David Borland, EY UK & Ireland Automotive Leader, comments on SMMT new car registration figures for March 2022:
“Traditionally, the new plate month of March is the highest volume month of the year, but that has been upended during the pandemic due to lockdowns and supply chain issues. In March 2022, 243,479 registrations were recorded, maintaining slightly lower but similar numbers to 2021 and 2020, but a significant drop from pre-pandemic levels. This is the lowest March sales recorded in the UK since 1998 as the car industry continued to struggle with geopolitical uncertainty exacerbating supply chain dislocation, leading to record unfulfilled order books; while used cars continued to fill the void caused due to unavailability of new cars.”
Manu Varghese, from EY’s UK & Ireland Advanced Manufacturing & Mobility team, adds:
“Geopolitical uncertainty is likely to materially impact the automotive supply chain and particularly the availability of semiconductors. Beyond the well-publicised oil price increase, rising prices of automotive raw materials including metals and lithium will continue to create challenges for the industry.

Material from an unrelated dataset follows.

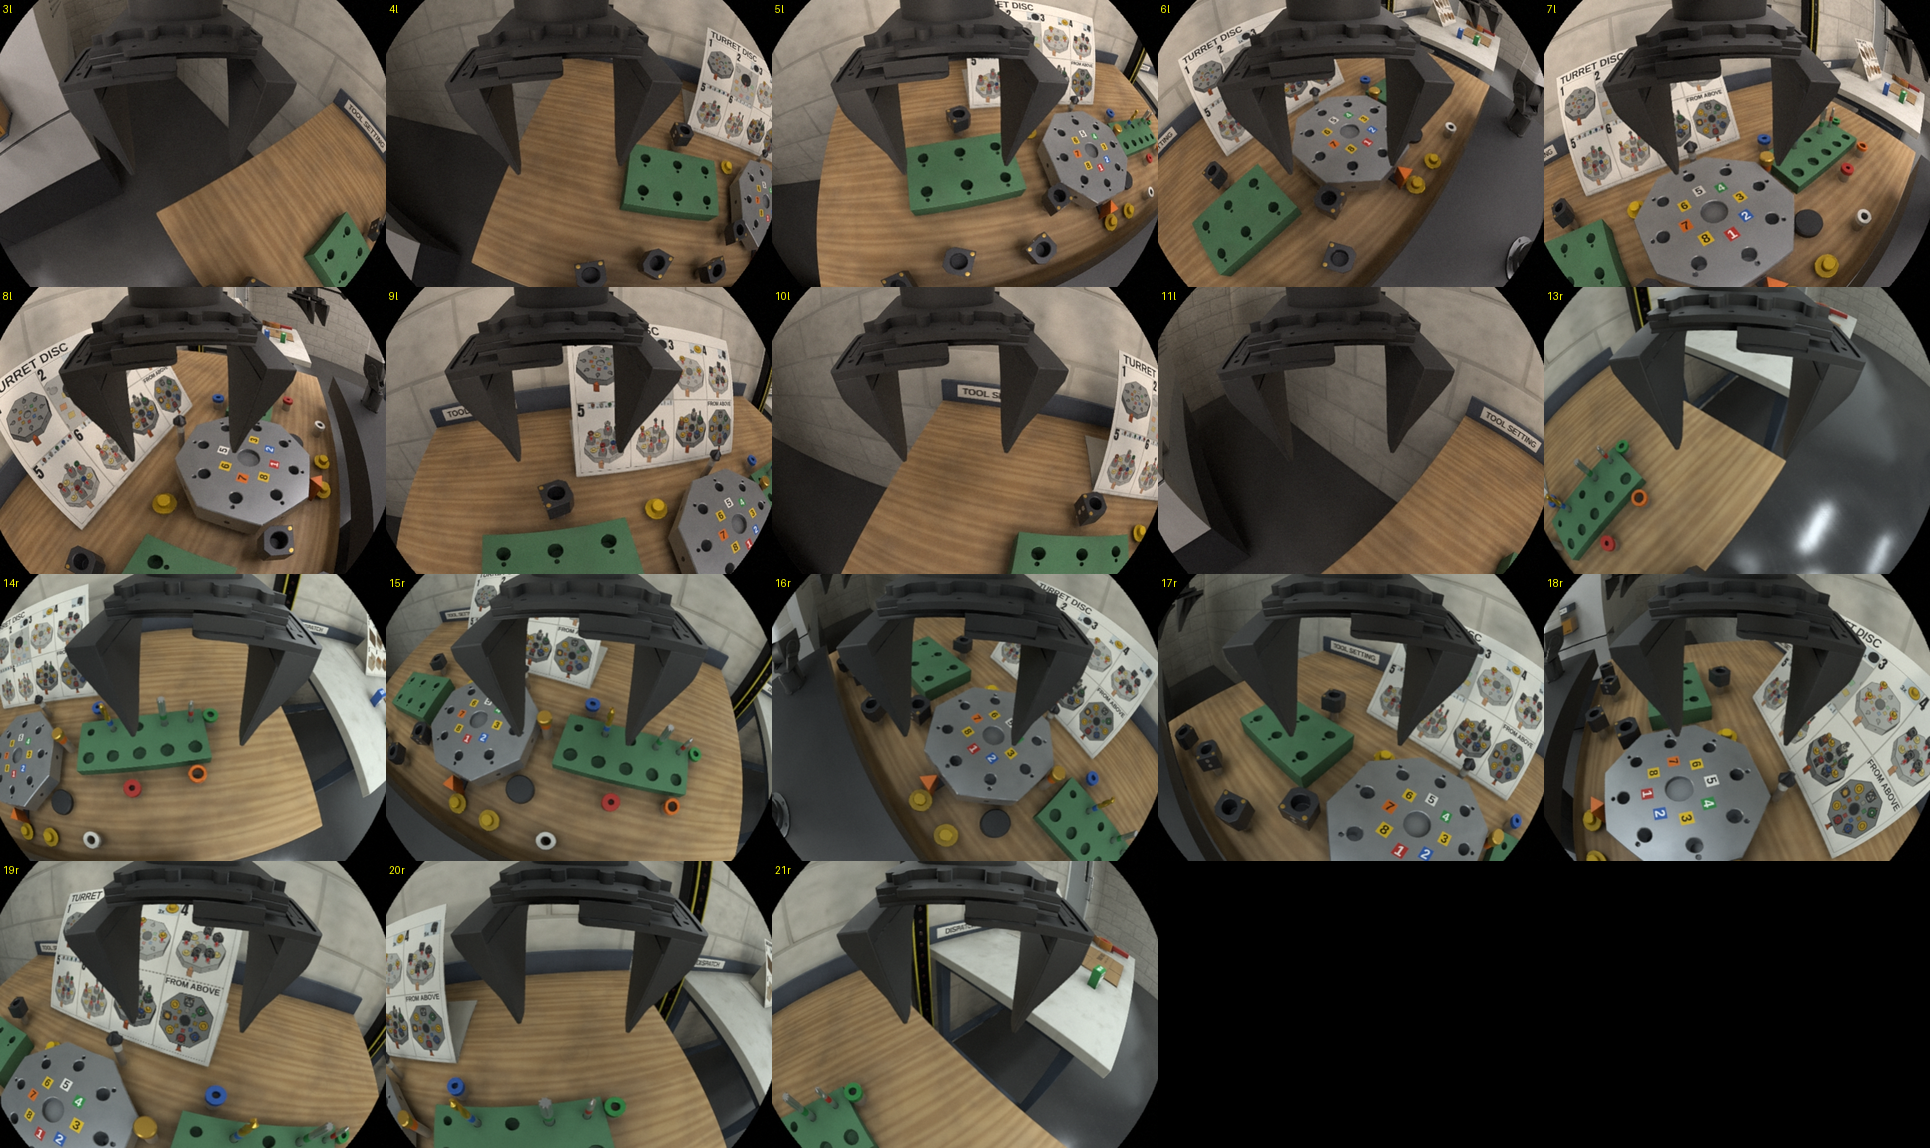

Sanctions, mobility constraints and increased cyber security related risks have accelerated the rate of supply chain transformation that the pandemic had set in motion, forcing OEMs to rethink their supplier base, explore opportunities to insource key components and evaluate where they want to do business.
Spring Budget brings slight relief for automotive manufacturers
“The Chancellor’s Spring Budget brought some encouraging news for auto manufacturers. There was a recognition that overall tax treatment provided for capital investment was less generous than OECD averages. The scope of R&D relief was extended to more qualifying activities (e.g., artificial intelligence, quantum computing and robotics) while vital R&D undertaken by businesses based in the UK will continue to qualify for tax reliefs where there is a "material or regulatory requirement" for this work to be carried out overseas. Although the measures would be welcome relief to the industry, more assistance from the Government is required to help the fledgling automotive manufacturing sector which according to latest figures released by the SMMT is having a torrid 2022. YTD car manufacturing is around 32% lower than 2021, with February seeing a 41% year-on-year decline.
Electric car sales
“Rising fuel prices and a shift in consumer buying patterns favouring clean energy continue to help the Electric vehicle (EV) sub-sector. According to SMMT data, 127,374 EVs were registered in March 2022, which was a 10% increase over the same period last year. SMMT analysis reveals that more than 140 models of plug-in cars and vans are now on sale, while British factories have produced a quarter of a million electric cars, vans, buses and trucks in the last decade.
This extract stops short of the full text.